There still are obstacles to overcome on a daily basis. J’Van uses a wheelchair for mobility, and the hand that was wounded in Iraq forces him to do the bulk of his fishing with what was his less-dominant hand.
“I can’t set the hook with my left hand, so I literally have to grab the rod with the right and reel with my left,” he said. “It’s not that hard though, you get used to it. It just takes time.”
Time has allowed bass fishing to be part of J’van’s healing process. Though he didn’t make the cut at the first Southern Open, he’ll continue on to the two remaining open tournaments later this year in Oklahoma and Mississippi. Perez said he’s just happy for the chance.
“I wasn’t always this positive person,” he said. “I had a pretty bad start. But God has blessed me with a wonderful and supportive wife who lets me fish Monday through Friday. I treat it as a job. The weekends, I spend with my family and go to church. The support is the main thing.”
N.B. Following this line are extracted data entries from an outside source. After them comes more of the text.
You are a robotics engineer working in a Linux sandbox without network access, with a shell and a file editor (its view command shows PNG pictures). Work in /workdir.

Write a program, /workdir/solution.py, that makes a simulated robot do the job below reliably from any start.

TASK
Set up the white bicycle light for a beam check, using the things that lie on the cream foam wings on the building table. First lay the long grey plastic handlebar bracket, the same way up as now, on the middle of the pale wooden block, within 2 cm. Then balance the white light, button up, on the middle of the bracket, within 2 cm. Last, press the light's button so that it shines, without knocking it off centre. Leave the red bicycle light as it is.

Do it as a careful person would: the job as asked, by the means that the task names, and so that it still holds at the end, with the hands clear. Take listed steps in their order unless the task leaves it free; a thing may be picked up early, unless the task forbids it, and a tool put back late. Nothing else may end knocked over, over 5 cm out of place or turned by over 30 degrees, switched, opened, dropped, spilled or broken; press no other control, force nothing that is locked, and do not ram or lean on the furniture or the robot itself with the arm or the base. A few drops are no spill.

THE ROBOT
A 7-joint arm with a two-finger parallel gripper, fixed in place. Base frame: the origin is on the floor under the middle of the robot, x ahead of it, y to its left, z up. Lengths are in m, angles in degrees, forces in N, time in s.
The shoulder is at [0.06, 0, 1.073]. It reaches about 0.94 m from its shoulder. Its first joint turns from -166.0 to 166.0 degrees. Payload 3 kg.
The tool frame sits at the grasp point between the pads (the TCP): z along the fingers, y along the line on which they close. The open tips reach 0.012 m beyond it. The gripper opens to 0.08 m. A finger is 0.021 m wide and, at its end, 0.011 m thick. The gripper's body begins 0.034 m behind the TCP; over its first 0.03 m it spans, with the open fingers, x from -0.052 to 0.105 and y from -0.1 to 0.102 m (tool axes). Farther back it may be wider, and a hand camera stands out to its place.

But there’s one other thing he’d like to accomplish, something other than his goal of becoming an Elite Angler and making the Bassmaster Classic.
“Organizations pay for my entry fees and I feel like people have a lot of faith in me,” Perez said. “I use that faith to try and be good at what I’m doing and to try to make a difference. I’m doing this because there are a lot of guys out there who are wounded veterans. I feel like they’re very underestimated…My goal is to make a difference for these guys. I want to be an inspiration and let them know ‘Hey, life is pretty hard after you get hurt….’
“But you also can let them see ‘Hey, this guy’s paralyzed from the waist down and he’s out there fishing. If he can do it, maybe I can….
“That’s where I feel I can make a difference. Maybe it’s only one person, but that is one person that can be helped.”